Kane swallowed. “You’ll be around later, kid.”
E-Kane allowed a small chuckle. “Not if your Cerberus friends are smart. I told them how to dispose of the Thrush cyborg. I’m not going to survive that disposal process.”
Kane winced.
“We never surrender,” E-Kane said. “But if we have to, we will give our everything for those we have sworn to protect. It’s a fair trade, isn’t it?”
“You don’t need my answer to that question,” Kane told his electronic counterpart. “Thank you for watching out for my people.”
“Just get back to Cerberus and keep them safe,” E-Kane told the original. “And make sure you let them know how much we really do love them all.”
The line went silent, and Kane grit his teeth. “Lakesh? Bry?”
“Just a glitch,” Lakesh answered immediately. “The Thrush entity is tapping mainframe resources in an effort to dislodge that program.”
“Is there anything you can do?” Kane asked.
“We’ve got some of our best people up here,” Lakesh answered. “Programmers, mathematicians, sharp minds. We’ll see what we can do to separate the electronic entities, but E-Kane may be right. We have to destroy the brain of the cyborg, and once we do that, he’ll be irretrievable.”
“Kane,” Epona spoke up as a word of warning. “The Fomorians are closer.”
“Lakesh, what about some backup here?” Kane asked.
“We’re battering away at some constructs that Thrush put up over our mat-trans controls,” another technician spoke up.
“Morganstern, right?” Kane asked.
“Yes, si—Kane,” the mathematician replied.
“I can give you ten minutes before the Fomorians overwhelm me,” Kane offered. “Anything longer than that, don’t worry.”
Kane turned to Epona. “Find someplace out of the way.”
The witch woman nodded and slipped off to search for cover.
The cat pointed Kane in the direction of an oncoming reconnaissance team of Fomorians who assumed that they moved with such stealth that they could evade detection from human eyes and ears. As Kane closed in to intercept the trio of mutant hunters, he had to admit that they were skilled. If it hadn’t been for the overlay of imagery from the local wildlife, Kane wouldn’t have known they were there. Lining up the sights of Erik’s big rifle, Kane triggered the five-foot-long cannon. The muzzle-flash was the size of a pumpkin, and as bright as the sun, but Kane was braced for the rifle’s mighty kick. It was a sharp spike of pressure on his shoulder, and had he not been kneeling in a stable position, he’d have staggered off balance from the recoil.
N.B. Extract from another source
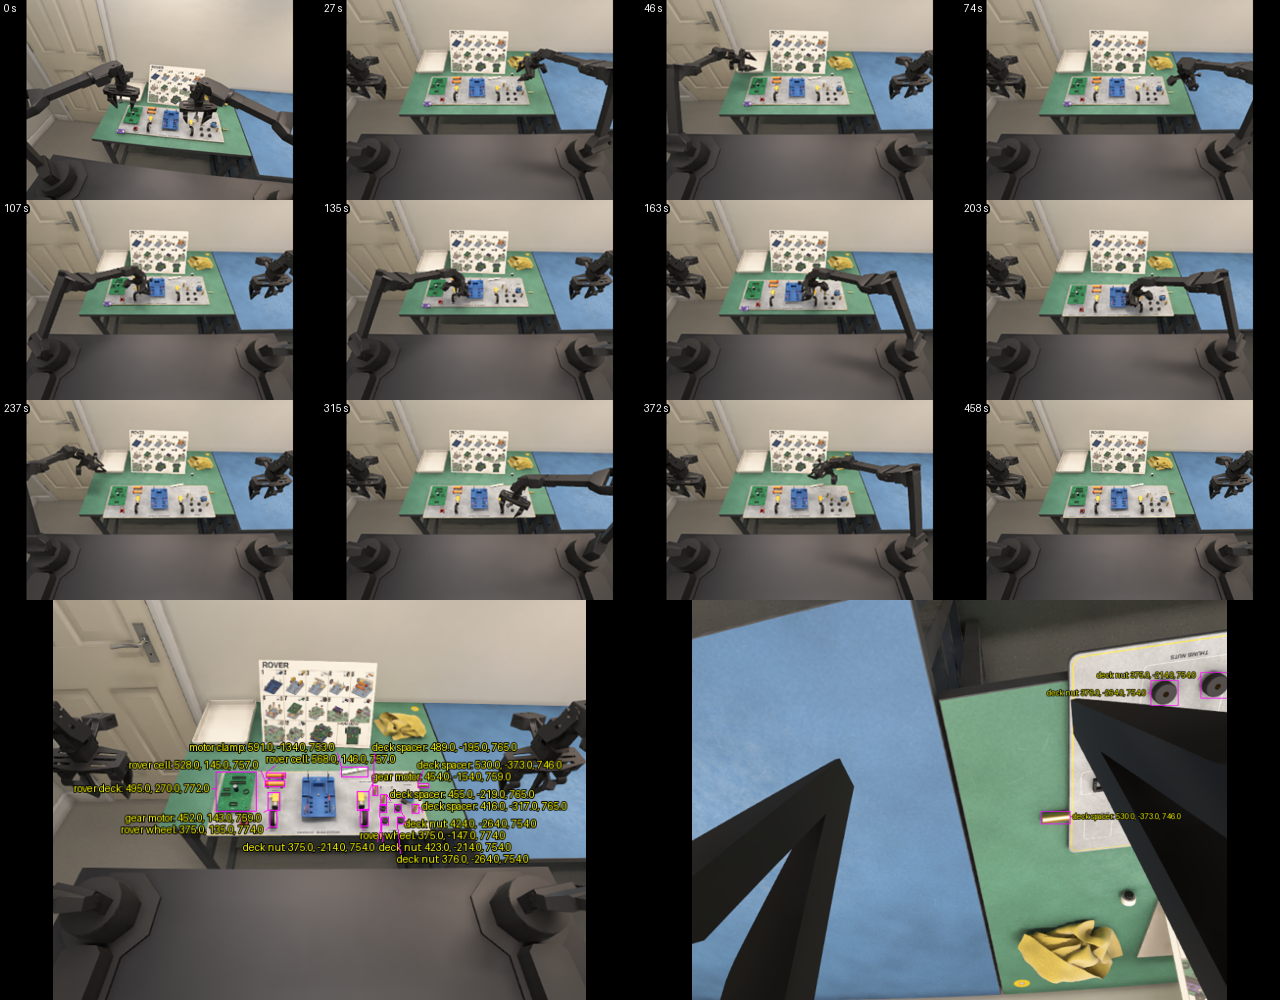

Downrange, two Fomorians screamed in dismay as their partner’s skull detonated under the impact of a half-inch-thick spike of copper and lead. The decapitated creature crashed through some bushes, and the two remaining Fomorian scouts opened fire with their AKs sweeping the mountainside where they’d seen the fireball issued from Kane’s shot.
The Cerberus warrior was already in another position, tucked behind a toppled pine tree where it leaned against the trunk of a still standing tree. Kane lined up the shot, pulled the trigger and the chatter of one Fomorian’s rifle went silent. Through the eyes of an owl, sent by Epona’s network, Kane could see that he’d struck one of the panicked hunters in the chest. The mutant coughed blood and clutched his wound with his sole arm. Agony was scrawled across his already twisted features, and Kane fed another long .50-caliber cartridge into the open action of his rifle. A slam of the bolt shut, and he pulled the trigger again. The suffering monstrosity jerked as Kane’s next bullet took him through the heart. The Fomorian’s eyes rolled lifelessly up and he collapsed.
The last Fomorian let out apelike grunts of alarm as he struggled to reload his assault rifle. Kane sent a message to Epona, asking whom the scout was trying to contact. The image from the owl’s eyes shifted, hurtling down the mountainside fifty yards to five of Bres’s foul mutants who were being watched over by an alert fox. The superbly acute sense of smell and night vision of the canine blended in Kane’s mind’s eye. It was a heady rush, akin to when he first donned the Magistrate helmet, except this felt more visceral, more familiar. There was a flash of memory of an Indian forest, a prior incarnation of Kane running naked alongside a pack of wolves, all of them working together in concert in a hunt. Old, familiar senses that had been instilled in that life rushed to the surface.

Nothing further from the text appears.